The report states that famine conditions are likely to peak by September if aid does not reach the enclave immediately. Since 2 March, Israel has kept Gaza’s border crossings closed, blocking the entry of food, medicine, fuel, and humanitarian workers, while intensifying its military campaign across the strip. The FAO-WFP report adds that children under five in Gaza are among the most at-risk groups, with acute malnutrition and dehydration cases rising rapidly. Hospitals already overwhelmed by war injuries have little to no capacity to treat children suffering from starvation or water-borne illnesses.
A press statement by the Gaza Government Media Office on their official Telegram channel described the situation as a ‘full-fledged crime of ethnic cleansing and genocide’ and warned of a worsening catastrophe with each passing day. According to the statement, about 300,000 Palestinians have been forcibly displaced from northern Gaza, and approximately 1,000 housing units have been destroyed since the latest escalation began.
International organisations, including Human Rights Watch and Amnesty International, have condemned Israel’s actions as likely violations of international humanitarian law. They have called for immediate cessation of hostilities, unfettered humanitarian access, and independent investigations into alleged war crimes.
Yet despite these warnings, the siege on Gaza remains unbroken. Aid convoys wait at the border crossings, often denied entry or subjected to arbitrary restrictions. The few trucks that do make it through tend to carry a fraction of what is needed. Basic goods are either unavailable or sold at exorbitant prices beyond the reach of ordinary families.

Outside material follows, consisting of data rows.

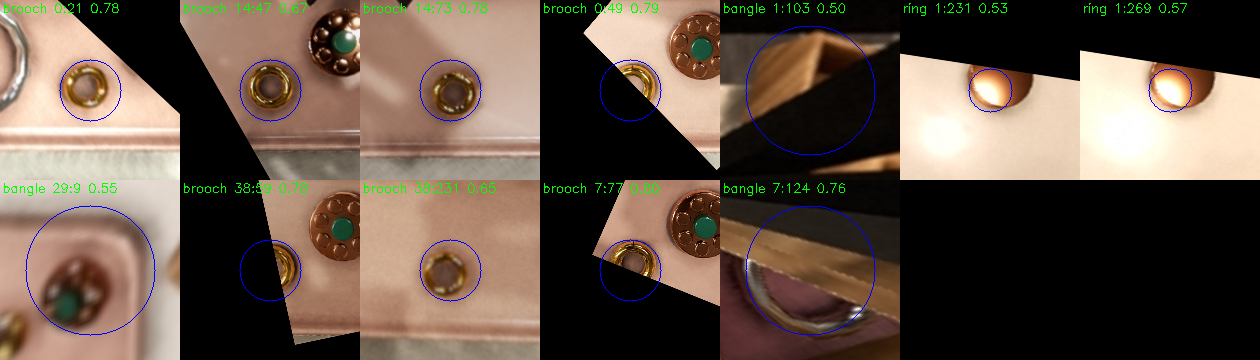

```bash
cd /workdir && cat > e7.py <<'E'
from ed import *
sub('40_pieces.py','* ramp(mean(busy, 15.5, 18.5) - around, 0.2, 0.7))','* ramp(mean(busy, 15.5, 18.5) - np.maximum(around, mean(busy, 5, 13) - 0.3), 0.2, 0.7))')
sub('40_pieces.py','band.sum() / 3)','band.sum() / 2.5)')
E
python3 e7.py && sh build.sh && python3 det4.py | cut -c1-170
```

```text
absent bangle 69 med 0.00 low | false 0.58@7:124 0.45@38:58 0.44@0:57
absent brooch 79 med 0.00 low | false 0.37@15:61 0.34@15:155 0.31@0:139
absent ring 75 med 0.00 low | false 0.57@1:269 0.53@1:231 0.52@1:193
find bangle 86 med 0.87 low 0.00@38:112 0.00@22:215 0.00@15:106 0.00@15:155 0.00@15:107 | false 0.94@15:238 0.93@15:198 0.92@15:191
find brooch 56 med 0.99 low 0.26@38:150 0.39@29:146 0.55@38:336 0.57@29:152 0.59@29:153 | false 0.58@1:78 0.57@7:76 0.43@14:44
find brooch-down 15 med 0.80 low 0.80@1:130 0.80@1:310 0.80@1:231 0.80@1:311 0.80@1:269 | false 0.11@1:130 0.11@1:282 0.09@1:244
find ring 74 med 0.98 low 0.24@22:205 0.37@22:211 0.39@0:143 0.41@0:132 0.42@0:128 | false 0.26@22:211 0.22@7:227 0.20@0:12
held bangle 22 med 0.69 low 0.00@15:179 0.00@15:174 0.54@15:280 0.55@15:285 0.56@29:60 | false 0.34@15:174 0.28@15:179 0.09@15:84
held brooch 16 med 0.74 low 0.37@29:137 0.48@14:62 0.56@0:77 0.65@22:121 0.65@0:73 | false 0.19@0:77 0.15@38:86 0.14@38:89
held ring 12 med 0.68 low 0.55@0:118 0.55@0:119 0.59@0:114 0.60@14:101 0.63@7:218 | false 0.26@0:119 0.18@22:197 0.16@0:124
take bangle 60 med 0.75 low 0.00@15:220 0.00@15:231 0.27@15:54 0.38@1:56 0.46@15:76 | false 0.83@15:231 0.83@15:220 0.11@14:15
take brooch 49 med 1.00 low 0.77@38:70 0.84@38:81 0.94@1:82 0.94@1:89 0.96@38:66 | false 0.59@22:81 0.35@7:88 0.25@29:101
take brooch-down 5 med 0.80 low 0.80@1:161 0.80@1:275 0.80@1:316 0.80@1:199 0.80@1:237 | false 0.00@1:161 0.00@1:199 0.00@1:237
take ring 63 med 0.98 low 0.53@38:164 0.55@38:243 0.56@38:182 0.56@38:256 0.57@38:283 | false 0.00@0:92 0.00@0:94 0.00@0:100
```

In one corner of the port, Mehran Subaih, a resident of Ezbet Beit Hanoun, oversees a makeshift camp of 80 tents sheltering nearly 90 families. His voice is heavy with resignation. ‘Here, if you have money, you can eat. If you don’t, you and your children go to sleep hungry’, he says. ‘Before the crossings closed, we could distribute some food parcels. Now we can’t do anything. We just collect family names, but it’s meaningless. All the organisations have apologised — they say they can’t offer anything. There’s no food, no aid left.’
According to UNRWA, the number of displaced people in Gaza now exceeds 1.7 million — more than 70 percent of the population. Many have been displaced multiple times, and entire neighborhoods have been leveled. The agency itself has warned that it is on the verge of collapse without immediate funding and political support.
The collapse is not only material but psychological. Parents speak of their children losing weight, becoming withdrawn, or falling ill without access to medicine. Teachers describe students who once excelled in class now sitting silently, traumatised by what they’ve seen. Aid workers report that suicide attempts among the young have risen, as despair grows.
As night falls, a suffocating darkness blankets the port. There are no lights, no generators, no sounds except the howl of the wind tearing through the plastic covers. Children sleep on the sand — barefoot and hungry. Fathers sit in silence, lost in thoughts of the unknown. And still, the question lingers in every corner of Gaza’s battered shoreline: How long will the world stay silent? How many children must go hungry before the siege breaks? How many tents must rise on the sand before someone says: Enough?